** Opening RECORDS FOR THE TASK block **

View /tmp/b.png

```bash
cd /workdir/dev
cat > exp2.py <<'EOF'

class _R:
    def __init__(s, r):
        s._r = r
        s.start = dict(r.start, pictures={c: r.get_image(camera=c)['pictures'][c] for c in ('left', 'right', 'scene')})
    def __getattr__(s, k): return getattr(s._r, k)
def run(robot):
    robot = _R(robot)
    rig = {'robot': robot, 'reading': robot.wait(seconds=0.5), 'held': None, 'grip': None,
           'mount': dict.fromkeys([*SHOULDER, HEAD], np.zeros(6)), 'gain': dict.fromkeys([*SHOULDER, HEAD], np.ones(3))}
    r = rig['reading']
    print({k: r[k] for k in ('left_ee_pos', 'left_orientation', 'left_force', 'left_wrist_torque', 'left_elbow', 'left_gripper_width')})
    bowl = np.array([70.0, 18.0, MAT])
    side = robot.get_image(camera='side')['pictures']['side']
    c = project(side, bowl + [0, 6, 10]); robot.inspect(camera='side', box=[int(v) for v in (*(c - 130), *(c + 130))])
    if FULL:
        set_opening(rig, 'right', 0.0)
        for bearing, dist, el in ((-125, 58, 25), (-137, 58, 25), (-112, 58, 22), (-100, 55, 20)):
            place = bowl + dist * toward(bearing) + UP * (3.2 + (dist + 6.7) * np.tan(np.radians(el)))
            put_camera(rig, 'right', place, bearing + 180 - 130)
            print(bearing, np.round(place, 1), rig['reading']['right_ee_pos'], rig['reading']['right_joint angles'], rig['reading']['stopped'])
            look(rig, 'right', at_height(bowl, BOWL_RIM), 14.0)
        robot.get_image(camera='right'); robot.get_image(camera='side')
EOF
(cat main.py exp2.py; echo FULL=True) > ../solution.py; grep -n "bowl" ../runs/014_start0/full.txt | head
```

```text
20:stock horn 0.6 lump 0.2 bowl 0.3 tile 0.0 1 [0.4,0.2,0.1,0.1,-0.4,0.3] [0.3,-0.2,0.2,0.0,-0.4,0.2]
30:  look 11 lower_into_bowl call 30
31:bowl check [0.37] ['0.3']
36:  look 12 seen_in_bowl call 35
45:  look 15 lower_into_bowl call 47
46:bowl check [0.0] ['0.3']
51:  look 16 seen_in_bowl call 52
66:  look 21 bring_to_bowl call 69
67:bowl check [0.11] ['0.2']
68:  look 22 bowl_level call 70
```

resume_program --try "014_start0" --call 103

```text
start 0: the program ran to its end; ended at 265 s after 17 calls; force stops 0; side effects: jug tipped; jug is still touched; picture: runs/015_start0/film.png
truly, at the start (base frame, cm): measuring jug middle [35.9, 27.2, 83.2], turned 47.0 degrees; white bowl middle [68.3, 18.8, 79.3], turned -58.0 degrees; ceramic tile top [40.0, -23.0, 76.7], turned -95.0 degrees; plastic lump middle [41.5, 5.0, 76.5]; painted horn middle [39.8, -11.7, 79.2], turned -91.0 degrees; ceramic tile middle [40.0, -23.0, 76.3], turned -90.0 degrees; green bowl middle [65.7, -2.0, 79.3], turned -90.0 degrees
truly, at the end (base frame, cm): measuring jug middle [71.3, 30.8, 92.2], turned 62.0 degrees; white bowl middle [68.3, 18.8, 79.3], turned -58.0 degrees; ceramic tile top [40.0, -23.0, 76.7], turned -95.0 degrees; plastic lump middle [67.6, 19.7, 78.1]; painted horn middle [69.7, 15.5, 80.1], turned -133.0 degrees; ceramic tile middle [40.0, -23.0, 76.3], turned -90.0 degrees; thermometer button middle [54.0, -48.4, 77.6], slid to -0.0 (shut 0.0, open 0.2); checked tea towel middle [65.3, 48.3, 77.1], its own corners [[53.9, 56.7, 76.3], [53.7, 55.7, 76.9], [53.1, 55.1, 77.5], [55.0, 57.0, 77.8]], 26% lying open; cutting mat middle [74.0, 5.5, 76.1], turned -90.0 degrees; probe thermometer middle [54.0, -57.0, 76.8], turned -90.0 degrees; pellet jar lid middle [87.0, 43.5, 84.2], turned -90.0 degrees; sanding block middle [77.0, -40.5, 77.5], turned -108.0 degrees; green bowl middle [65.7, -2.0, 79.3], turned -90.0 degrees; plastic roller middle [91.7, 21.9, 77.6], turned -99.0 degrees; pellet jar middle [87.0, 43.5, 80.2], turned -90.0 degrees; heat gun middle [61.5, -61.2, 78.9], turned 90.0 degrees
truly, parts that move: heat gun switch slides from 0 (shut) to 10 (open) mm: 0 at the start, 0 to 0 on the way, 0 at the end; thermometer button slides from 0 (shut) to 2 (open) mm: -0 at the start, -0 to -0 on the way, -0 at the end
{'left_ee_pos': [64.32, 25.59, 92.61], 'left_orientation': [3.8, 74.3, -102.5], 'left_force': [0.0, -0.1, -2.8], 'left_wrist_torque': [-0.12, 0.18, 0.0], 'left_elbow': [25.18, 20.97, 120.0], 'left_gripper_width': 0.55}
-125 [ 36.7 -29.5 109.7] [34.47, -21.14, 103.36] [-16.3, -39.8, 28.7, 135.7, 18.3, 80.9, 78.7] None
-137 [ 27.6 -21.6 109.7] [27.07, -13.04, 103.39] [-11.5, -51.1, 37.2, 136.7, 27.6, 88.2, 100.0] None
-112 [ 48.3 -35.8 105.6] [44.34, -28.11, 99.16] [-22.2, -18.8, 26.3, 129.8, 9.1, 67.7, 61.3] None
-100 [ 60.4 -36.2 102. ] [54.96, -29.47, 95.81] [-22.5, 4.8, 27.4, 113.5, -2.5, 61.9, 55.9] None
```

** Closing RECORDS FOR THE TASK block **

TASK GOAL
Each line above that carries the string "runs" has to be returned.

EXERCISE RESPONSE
(cat main.py exp2.py; echo FULL=True) > ../solution.py; grep -n "bowl" ../runs/014_start0/full.txt | head
start 0: the program ran to its end; ended at 265 s after 17 calls; force stops 0; side effects: jug tipped; jug is still touched; picture: runs/015_start0/film.png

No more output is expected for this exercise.